Pour la CFDT, la prise en compte de la pénibilité n’est aujourd’hui pas à la hauteur : il est grand temps de mieux reconnaître la pénibilité pour toutes celles et ceux qui la subissent.
- Pour ces raisons, et toujours soucieux de l’intérêt des agents avant tout, nous sommes conscients que la prise ne compte des quatre facteurs ne signifie pas réintégration des quatre facteurs. Mais désormais, il nous appartient de trouver les voies et moyens :
- De reconnaître la pénibilité liée au travail et/ou aux conditions d’exercice et d’alimenter ainsi le compte pénibilité qui sera ouvert dans le compte personnel d’activité.
- De fixer la manière dont les points accumulés ouvriront droit à des départs anticipés.
- D’avancer sur la définition et la mesure des facteurs, particulièrement les facteurs posturaux (station debout, port de charge,…). Même si la question est la même pour l’exposition aux risques chimiques.
- De permettre la prise en compte de poly-expositions.
- De permettre que les agents à temps partiel et non-complets (très majoritairement des femmes) ne soient pas exclus du compte pénibilité.
- D’être clair sur l’approche retenue : quel équilibre entre le collectif et l’individuel, la CFDT souhaitant très clairement sortir de la seule approche statutaire. Mais vos propos dans Les Échos prouvent clairement que cette demande est entendue.
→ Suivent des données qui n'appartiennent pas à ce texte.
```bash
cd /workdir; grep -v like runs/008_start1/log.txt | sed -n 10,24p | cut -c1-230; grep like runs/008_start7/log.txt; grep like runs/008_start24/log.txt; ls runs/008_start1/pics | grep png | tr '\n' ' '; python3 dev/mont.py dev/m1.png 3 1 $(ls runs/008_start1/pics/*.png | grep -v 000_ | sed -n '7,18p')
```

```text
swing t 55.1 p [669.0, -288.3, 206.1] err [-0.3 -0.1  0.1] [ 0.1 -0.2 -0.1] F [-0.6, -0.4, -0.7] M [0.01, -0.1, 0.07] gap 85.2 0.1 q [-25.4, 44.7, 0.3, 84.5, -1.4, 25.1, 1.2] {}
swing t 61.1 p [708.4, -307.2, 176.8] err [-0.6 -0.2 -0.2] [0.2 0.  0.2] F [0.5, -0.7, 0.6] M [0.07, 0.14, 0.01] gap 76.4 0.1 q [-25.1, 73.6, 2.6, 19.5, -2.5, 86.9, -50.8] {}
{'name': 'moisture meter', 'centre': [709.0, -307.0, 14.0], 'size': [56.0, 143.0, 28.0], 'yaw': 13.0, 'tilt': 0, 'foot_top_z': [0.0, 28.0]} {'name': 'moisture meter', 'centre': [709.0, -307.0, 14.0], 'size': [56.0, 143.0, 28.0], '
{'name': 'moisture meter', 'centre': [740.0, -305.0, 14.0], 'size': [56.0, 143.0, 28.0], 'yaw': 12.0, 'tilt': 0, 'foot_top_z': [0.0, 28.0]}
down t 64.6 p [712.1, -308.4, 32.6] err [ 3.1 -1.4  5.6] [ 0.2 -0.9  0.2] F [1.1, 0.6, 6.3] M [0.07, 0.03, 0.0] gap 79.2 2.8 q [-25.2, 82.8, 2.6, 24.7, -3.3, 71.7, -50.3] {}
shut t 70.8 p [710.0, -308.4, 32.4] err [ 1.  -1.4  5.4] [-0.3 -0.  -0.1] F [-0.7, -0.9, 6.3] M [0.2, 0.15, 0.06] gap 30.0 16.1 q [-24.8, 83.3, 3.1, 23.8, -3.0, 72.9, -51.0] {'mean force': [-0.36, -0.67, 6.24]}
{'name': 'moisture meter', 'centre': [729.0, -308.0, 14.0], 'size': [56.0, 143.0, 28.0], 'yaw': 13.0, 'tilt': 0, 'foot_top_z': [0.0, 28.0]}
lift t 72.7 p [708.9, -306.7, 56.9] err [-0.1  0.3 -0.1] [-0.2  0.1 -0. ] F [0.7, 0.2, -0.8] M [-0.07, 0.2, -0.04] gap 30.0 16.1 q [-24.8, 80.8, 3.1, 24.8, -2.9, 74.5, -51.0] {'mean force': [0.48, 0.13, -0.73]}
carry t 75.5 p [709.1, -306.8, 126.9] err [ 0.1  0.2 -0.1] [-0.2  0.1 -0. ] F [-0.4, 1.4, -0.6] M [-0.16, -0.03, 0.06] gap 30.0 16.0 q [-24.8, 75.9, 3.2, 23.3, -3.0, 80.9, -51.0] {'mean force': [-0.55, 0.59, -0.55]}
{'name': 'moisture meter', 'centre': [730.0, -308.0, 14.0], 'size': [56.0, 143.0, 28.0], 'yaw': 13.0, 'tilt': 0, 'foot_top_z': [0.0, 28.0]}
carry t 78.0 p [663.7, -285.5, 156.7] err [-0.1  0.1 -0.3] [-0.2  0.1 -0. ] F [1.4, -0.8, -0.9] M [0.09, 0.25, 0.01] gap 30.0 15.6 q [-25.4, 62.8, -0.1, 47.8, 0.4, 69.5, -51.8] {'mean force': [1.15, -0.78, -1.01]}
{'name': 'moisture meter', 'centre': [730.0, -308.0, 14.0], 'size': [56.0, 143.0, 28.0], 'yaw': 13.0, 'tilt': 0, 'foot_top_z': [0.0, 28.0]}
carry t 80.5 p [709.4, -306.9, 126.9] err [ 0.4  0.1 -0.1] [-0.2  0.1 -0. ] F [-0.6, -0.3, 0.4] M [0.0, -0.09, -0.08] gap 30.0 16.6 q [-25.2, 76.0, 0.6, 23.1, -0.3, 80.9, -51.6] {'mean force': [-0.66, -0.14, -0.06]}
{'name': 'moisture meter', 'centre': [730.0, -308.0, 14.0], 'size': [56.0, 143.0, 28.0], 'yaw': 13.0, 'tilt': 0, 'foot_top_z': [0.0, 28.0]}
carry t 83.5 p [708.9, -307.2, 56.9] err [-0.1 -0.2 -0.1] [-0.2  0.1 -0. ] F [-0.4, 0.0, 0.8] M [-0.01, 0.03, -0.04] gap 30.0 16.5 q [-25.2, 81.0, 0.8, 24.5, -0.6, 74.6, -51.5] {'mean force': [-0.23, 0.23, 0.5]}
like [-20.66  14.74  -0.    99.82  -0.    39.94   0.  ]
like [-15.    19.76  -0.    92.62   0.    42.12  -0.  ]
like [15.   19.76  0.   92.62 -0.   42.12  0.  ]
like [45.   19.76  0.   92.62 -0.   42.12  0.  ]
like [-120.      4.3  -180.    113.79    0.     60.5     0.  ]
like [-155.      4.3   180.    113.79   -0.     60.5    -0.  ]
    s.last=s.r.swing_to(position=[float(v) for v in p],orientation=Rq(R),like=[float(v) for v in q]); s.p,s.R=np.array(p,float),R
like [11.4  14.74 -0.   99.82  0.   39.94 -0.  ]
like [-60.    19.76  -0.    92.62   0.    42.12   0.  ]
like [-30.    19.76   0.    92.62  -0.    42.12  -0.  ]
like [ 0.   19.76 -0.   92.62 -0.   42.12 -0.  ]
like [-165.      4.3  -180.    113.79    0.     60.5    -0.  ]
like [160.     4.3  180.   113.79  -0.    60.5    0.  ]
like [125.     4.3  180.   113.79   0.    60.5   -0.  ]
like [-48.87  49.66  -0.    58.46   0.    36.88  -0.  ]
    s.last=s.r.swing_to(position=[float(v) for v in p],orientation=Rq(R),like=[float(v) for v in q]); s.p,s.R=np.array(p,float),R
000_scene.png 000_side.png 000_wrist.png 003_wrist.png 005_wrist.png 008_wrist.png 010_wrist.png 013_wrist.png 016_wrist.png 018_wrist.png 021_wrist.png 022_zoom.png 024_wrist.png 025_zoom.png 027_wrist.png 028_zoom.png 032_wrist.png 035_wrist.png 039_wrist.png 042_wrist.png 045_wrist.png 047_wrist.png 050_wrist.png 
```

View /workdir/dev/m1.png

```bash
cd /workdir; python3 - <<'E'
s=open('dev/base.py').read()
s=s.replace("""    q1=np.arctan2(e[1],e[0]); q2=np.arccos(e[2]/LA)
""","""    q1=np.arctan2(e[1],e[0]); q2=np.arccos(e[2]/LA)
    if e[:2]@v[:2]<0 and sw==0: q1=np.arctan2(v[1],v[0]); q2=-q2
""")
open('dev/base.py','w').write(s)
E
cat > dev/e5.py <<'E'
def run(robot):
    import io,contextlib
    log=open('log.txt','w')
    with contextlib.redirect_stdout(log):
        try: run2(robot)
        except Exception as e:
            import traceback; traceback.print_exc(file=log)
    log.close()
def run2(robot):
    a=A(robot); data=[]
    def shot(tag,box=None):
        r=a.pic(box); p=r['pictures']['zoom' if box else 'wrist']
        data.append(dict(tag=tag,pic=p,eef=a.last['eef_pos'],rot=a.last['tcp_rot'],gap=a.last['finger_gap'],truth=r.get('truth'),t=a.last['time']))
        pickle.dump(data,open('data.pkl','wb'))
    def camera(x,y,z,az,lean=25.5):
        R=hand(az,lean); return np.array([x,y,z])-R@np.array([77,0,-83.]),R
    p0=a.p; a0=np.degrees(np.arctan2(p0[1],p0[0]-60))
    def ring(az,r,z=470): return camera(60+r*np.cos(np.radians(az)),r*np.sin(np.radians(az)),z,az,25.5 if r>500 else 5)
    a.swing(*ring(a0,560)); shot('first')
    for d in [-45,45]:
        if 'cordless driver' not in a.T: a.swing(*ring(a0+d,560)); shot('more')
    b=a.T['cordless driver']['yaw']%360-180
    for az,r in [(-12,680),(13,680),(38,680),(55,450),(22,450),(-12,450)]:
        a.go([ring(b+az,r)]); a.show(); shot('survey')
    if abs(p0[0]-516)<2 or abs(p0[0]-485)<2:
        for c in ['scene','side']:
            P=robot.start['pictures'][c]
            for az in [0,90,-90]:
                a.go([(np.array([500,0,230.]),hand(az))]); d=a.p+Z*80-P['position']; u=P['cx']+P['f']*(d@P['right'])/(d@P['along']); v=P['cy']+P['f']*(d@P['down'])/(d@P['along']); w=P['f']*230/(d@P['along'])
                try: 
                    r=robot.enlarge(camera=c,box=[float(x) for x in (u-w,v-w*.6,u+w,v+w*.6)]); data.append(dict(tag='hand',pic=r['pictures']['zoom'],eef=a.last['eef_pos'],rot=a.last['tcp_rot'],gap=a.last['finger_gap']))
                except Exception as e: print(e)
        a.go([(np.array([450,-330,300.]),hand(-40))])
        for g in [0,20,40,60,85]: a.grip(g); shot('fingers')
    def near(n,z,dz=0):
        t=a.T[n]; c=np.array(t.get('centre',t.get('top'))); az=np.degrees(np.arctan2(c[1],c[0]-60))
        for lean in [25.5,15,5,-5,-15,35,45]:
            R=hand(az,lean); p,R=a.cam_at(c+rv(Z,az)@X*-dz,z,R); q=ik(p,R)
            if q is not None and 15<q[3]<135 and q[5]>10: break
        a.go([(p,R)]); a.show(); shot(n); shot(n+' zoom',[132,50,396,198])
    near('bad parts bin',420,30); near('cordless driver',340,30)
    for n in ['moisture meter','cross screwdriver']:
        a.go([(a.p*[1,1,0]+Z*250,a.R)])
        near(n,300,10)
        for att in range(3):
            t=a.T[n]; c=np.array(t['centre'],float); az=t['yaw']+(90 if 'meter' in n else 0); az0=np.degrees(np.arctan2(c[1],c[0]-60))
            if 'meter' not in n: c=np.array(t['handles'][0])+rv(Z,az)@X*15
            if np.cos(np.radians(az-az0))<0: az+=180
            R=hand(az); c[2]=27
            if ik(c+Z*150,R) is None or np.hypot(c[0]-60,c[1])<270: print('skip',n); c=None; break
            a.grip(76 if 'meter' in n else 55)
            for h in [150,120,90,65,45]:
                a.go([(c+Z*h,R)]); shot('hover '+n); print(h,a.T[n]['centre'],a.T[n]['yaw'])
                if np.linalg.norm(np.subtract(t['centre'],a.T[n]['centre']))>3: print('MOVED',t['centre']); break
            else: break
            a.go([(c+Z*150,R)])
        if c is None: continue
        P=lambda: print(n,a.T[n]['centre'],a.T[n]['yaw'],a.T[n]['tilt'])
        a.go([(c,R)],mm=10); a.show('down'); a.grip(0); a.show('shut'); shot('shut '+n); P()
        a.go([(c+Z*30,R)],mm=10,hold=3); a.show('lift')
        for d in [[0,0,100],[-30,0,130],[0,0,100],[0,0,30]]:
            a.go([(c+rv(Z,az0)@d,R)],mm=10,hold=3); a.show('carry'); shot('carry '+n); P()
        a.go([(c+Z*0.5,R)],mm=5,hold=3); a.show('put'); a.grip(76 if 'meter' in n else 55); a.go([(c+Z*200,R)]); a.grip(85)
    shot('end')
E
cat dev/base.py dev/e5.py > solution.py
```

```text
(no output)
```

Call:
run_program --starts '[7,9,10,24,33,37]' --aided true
Quelles solutions pour la concrétiser ? Pour la CFDT, la solution retenue ne devra pas laisser de côté des agents au prétexte du type ou de la taille des établissements ou des collectivités qui les emploient. Toutes et tous devront être couverts.
Enfin, dernier sujet à traiter : celui de la transition entre la catégorie active et le compte pénibilité. Pour la CFDT, les droits acquis pour les agents nés après 1975 doivent être retranscrits d’une manière ou d’une autre dans le nouveau système. Il ne serait pas acceptable que l’ensemble des annuités effectuées dans un corps ouvrant droit à la « catégorie active » soient perdues.
Pour finir, nous sommes demandeurs de précisions sur la méthode de travail : il est impensable pour la CFDT que notre concertation d’aujourd’hui reste sans suite.